Inspiration May 13, 2017
Is there a cause you believe in so much that you would do anything to fight for it? Is there something you know in your heart is the truth and you speak that truth with everything you’ve got? Have people told you to shut up because of it? Insulted you or threatened you for it? If so, you are most certainly not alone. Women all over the globe are fighting for causes in their country that they know to be true and right. But standing up for what you believe is right comes with great risk and danger. There are the women who have hushed, beaten or silenced for their beliefs.
Richards was arrested August 2015 for “felony lynching.” The astringent title is misleading. The origins of this term come from the common occurrence in segregated America where the police would arrest a black person and a lynch mob would come and take that person and either beat them, kill them or, of course, lynch them.
Now the term refers to the act of trying to “de-arrest” someone the police have already arrested. In Richard’s case, she was trying to stop the police from arresting someone who had no association with the peaceful protest she was conducting at the La Pintoresca Park in Pasadena according to her lawyer, Nana Gyamfi. She has been sentenced to 4 years in jail.
But Jasmine knows what’s right and what she is getting into. In her video about Black Lives Matter Pasadena she says, “Without any programs to help [African Americans], I felt like I should do something.”

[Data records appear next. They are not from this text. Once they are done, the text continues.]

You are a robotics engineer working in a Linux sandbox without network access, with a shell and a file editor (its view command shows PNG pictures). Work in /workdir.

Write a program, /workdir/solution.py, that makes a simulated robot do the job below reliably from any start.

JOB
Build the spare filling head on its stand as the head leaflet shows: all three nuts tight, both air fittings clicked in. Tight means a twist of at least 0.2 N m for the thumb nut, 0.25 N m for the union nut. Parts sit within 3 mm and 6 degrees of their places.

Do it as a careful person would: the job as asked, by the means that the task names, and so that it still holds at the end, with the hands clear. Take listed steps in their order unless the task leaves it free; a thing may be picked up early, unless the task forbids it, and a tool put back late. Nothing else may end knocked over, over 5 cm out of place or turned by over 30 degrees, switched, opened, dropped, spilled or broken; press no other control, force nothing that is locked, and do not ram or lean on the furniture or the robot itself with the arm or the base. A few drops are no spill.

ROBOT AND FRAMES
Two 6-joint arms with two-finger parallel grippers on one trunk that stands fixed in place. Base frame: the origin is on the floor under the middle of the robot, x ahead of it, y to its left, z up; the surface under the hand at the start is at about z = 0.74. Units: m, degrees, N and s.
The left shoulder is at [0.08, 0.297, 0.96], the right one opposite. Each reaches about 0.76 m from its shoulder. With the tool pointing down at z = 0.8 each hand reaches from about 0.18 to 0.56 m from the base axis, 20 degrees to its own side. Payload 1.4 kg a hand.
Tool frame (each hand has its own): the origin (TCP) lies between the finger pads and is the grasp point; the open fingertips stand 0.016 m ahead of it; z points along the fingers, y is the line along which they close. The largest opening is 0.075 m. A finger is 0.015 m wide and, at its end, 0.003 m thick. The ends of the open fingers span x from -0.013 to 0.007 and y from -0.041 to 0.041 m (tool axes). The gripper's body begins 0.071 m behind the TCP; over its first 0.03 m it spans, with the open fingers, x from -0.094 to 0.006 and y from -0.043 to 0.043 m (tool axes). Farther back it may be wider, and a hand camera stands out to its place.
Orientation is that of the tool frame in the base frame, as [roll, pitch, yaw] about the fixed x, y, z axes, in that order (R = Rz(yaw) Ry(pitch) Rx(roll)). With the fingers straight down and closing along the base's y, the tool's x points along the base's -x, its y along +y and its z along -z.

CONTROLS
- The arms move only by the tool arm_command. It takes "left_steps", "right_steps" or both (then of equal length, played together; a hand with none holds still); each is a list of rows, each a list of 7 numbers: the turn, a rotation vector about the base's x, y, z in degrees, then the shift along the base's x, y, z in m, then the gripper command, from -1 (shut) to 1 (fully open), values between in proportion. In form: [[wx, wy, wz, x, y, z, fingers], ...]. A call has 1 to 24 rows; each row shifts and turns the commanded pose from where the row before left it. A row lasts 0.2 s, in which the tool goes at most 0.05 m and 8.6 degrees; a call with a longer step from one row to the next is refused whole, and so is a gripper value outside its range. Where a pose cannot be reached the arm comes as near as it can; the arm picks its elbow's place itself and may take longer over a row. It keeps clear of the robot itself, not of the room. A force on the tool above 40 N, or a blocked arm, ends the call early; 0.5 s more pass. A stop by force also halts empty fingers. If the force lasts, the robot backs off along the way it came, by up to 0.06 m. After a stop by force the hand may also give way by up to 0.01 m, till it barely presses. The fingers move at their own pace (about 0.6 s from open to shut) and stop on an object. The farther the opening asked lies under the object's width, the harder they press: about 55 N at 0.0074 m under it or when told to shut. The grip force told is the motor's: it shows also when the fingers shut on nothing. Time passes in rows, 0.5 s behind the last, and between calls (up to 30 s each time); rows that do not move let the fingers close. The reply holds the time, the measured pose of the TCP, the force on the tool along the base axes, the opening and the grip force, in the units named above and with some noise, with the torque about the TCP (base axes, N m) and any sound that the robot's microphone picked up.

Badawi has been arrested for running an activist Twitter account in her ex-husband’s name, Waleed Abulkhair, former head of the organization Monitor of Human Rights in Saudia Arabia. She is serving a 15 year prison sentence for the crime and going to jail with her small daughter. The Twitter account was used to plea for her ex-husband to be released and is still being used for that today.
Waleed Abulkhair is a Saudi human rights lawyer who has spoken out against the government on the subject. He has already been arrested twice and is currently detained as a political prisoner though the government refuses to admit that. Samar Badawi will join him in detainment as the government intends to silence her again.
In 2014, the Iranian government tried to criminalize voluntary sterilization. Outraged by the decision to further limit women’s reproductive choices, the artist activist took to Facebook to give her real opinion about decisions her government was making. According to The New York Times,
She drew a cartoon that depicted the legislators in support of the bill as monkeys and cows prompting a visit from the Revolutionary Guard. She was then arrested for insulting the government and disseminating propaganda. While in Prison, she has been in solitary confinement, physically abused and forced to strip naked.
She was later rearrested for “illegitimate relationship short of adultery” because she shook hands a little too vigorously with her lawyer.
These women were all, ironically, arrested on China’s National Women’s Day. It was the same day that the country’s first law on domestic violence was implemented. These women have participated in a myriad of different kinds of peaceful protesting like their “Blood Brides” project.
They walked the streets with picket signs and “bloody” wedding dresses mimicking abused wives. They have also done other peaceful demonstrations where they confront the idea that women dressed in “racy clothing” deserve to be sexually molested while on trains and subways.
These women have participated in several demonstrations against their government in the name of women’s rights.
Amira Osman Hamid truly has a fire for women’s rights in Sudan where it is still legal to publicly lash women when they have done wrong doing in the eyes of their law. According to her “These laws were made to control women, their movement, their clothes, their work.” She boldly speaks out about it even though the government responds violently to the protests she and other female activists organize.
Some of the ways they do so is to beat, rape or torture them once they are imprisoned. Hawa Jango is also a female activist in Sudan. She was taken to jail and when she got there, they had taken out all her fingernails, she lost all her hair and she was told she should die.
The struggles for female protesters are undeniably dangerous. Women all over the world are being accosted for their beliefs and for speaking out against their governments. These women, in the words of Malala Yousafzai, “Speak not for [themselves] but for those without voice… those who have fought for their rights… their right to live in peace, their right to be treated with dignity, their right to equality of opportunity, their right to be educated.”